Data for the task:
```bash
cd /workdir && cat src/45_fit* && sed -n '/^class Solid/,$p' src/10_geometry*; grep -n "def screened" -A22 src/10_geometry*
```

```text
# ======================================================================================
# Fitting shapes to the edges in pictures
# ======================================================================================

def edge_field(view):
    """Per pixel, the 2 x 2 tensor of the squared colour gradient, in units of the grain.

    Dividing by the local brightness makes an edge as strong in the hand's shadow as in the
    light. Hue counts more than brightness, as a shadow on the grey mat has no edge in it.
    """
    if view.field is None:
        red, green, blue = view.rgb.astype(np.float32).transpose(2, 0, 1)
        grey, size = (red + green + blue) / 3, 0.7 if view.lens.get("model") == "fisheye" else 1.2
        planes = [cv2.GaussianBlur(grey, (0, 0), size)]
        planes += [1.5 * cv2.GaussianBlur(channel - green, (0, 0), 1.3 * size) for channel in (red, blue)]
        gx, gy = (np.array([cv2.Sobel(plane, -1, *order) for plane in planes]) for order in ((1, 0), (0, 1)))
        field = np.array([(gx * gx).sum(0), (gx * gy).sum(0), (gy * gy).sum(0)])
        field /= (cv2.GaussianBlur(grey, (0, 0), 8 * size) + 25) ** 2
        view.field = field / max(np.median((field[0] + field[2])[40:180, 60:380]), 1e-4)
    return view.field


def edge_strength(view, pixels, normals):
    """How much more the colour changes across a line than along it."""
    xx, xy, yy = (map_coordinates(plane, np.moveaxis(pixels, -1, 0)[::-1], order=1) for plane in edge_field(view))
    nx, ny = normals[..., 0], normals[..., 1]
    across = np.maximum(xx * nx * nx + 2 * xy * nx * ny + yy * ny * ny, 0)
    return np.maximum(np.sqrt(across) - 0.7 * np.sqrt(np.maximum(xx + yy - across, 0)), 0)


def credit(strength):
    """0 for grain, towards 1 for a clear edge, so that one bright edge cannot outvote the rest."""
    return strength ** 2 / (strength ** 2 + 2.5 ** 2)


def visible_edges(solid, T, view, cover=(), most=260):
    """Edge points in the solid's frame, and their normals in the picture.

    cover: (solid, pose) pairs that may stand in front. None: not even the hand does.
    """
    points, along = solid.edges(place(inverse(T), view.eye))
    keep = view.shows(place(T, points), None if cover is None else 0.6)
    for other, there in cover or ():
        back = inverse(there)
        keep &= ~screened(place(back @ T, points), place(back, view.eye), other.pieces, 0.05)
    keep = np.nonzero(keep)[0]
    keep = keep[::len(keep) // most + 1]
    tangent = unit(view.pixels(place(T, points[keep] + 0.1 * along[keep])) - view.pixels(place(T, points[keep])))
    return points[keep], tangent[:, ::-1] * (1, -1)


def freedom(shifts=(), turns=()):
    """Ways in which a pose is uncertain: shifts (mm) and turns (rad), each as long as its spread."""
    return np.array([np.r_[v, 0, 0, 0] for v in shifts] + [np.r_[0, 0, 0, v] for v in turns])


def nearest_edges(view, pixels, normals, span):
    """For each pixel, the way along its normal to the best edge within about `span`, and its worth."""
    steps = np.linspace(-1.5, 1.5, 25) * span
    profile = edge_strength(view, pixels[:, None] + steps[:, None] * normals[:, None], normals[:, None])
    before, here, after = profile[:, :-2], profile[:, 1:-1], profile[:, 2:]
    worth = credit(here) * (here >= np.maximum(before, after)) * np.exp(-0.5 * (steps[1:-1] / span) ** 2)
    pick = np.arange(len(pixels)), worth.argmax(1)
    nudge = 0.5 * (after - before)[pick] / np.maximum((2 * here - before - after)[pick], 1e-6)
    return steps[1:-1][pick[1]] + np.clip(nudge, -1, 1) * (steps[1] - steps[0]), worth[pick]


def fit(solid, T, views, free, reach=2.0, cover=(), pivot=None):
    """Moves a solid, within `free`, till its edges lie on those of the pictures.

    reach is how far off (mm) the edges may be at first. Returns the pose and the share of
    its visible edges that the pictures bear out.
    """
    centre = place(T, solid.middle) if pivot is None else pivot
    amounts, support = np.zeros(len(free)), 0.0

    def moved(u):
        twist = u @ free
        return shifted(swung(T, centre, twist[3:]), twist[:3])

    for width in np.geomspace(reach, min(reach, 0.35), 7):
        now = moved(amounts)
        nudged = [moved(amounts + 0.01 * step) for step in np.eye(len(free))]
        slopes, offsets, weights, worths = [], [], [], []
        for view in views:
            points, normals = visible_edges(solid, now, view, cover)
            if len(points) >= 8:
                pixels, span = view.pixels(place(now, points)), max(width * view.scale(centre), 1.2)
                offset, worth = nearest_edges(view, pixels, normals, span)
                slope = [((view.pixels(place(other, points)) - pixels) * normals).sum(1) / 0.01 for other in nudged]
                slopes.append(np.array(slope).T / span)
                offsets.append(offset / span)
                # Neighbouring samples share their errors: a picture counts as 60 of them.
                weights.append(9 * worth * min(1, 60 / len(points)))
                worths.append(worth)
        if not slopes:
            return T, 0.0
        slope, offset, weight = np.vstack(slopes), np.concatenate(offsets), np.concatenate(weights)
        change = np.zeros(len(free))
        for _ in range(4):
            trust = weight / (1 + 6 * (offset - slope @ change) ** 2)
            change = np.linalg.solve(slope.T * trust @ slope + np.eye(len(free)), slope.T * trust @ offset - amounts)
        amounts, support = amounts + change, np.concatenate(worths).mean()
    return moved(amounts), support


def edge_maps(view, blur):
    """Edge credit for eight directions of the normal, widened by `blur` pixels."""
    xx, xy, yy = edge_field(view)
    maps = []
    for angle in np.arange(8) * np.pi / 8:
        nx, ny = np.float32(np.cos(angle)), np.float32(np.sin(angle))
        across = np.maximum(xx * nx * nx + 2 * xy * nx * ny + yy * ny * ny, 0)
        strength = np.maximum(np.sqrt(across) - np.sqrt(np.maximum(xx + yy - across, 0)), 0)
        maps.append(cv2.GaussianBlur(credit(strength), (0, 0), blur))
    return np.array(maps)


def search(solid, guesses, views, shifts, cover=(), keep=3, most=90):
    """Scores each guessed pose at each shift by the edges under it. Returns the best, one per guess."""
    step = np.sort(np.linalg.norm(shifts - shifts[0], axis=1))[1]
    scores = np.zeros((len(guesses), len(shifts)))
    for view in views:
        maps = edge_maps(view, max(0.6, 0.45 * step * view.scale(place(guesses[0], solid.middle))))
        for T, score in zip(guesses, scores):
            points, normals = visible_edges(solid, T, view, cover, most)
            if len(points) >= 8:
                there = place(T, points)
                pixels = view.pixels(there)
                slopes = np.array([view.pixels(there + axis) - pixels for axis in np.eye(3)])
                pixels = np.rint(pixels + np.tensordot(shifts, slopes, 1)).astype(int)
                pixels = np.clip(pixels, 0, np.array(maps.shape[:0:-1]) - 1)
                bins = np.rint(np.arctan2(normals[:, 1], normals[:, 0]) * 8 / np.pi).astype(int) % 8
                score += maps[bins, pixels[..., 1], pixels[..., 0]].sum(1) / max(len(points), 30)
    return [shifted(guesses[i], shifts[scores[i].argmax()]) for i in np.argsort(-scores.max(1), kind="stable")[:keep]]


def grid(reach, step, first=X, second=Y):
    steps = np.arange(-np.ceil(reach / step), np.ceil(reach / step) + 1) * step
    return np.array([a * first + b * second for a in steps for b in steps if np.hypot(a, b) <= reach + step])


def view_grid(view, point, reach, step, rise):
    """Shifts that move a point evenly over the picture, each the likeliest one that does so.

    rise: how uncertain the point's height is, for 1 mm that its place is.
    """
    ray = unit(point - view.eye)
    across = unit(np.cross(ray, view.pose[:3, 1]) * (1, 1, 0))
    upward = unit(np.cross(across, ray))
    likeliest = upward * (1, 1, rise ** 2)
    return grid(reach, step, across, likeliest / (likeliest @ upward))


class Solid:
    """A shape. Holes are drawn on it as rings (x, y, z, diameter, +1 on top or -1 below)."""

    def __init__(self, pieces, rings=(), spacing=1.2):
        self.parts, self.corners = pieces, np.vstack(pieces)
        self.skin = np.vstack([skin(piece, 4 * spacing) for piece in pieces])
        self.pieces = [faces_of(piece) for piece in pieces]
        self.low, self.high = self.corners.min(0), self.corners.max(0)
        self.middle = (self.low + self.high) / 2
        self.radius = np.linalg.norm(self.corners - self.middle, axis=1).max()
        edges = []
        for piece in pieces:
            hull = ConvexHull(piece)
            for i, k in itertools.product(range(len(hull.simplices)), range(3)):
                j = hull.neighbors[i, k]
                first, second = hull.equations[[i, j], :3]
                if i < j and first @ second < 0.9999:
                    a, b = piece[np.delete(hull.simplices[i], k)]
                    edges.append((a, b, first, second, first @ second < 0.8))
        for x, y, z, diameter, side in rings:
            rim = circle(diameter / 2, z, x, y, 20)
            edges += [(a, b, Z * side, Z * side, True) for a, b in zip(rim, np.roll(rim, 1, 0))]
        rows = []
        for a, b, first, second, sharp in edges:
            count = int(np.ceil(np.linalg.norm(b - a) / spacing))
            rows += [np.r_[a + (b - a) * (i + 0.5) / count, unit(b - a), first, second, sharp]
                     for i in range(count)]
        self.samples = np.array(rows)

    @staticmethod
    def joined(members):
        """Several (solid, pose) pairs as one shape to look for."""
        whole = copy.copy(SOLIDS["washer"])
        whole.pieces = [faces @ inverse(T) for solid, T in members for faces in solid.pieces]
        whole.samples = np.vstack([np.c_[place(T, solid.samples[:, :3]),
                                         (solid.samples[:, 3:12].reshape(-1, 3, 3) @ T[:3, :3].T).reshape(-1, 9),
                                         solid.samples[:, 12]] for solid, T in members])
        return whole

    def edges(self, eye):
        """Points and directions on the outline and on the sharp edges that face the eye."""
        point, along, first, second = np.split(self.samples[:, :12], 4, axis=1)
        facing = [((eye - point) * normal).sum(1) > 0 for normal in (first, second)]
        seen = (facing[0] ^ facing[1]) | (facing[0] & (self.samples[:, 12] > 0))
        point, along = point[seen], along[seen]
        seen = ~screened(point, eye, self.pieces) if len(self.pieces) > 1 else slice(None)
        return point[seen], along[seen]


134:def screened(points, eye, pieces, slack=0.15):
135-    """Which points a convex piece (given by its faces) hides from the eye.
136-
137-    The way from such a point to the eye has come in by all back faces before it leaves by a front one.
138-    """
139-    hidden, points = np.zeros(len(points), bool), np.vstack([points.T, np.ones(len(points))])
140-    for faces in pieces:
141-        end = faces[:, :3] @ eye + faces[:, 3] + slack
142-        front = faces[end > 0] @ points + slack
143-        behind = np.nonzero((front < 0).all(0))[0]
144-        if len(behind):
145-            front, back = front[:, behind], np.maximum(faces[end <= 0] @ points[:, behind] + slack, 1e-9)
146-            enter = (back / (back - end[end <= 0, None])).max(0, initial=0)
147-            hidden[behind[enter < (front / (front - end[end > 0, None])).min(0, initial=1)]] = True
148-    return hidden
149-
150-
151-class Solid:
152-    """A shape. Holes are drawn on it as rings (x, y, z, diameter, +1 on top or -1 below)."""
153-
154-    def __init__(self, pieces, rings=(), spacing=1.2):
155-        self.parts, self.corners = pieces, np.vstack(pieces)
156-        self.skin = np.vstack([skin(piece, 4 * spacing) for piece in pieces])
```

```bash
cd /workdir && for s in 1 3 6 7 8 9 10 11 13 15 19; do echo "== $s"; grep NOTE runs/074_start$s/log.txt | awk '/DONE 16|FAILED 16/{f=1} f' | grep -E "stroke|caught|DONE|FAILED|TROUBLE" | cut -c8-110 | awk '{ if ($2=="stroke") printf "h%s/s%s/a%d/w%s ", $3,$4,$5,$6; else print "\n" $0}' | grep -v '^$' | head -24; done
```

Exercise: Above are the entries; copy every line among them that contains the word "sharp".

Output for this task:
        for a, b, first, second, sharp in edges:
            rows += [np.r_[a + (b - a) * (i + 0.5) / count, unit(b - a), first, second, sharp]
        """Points and directions on the outline and on the sharp edges that face the eye."""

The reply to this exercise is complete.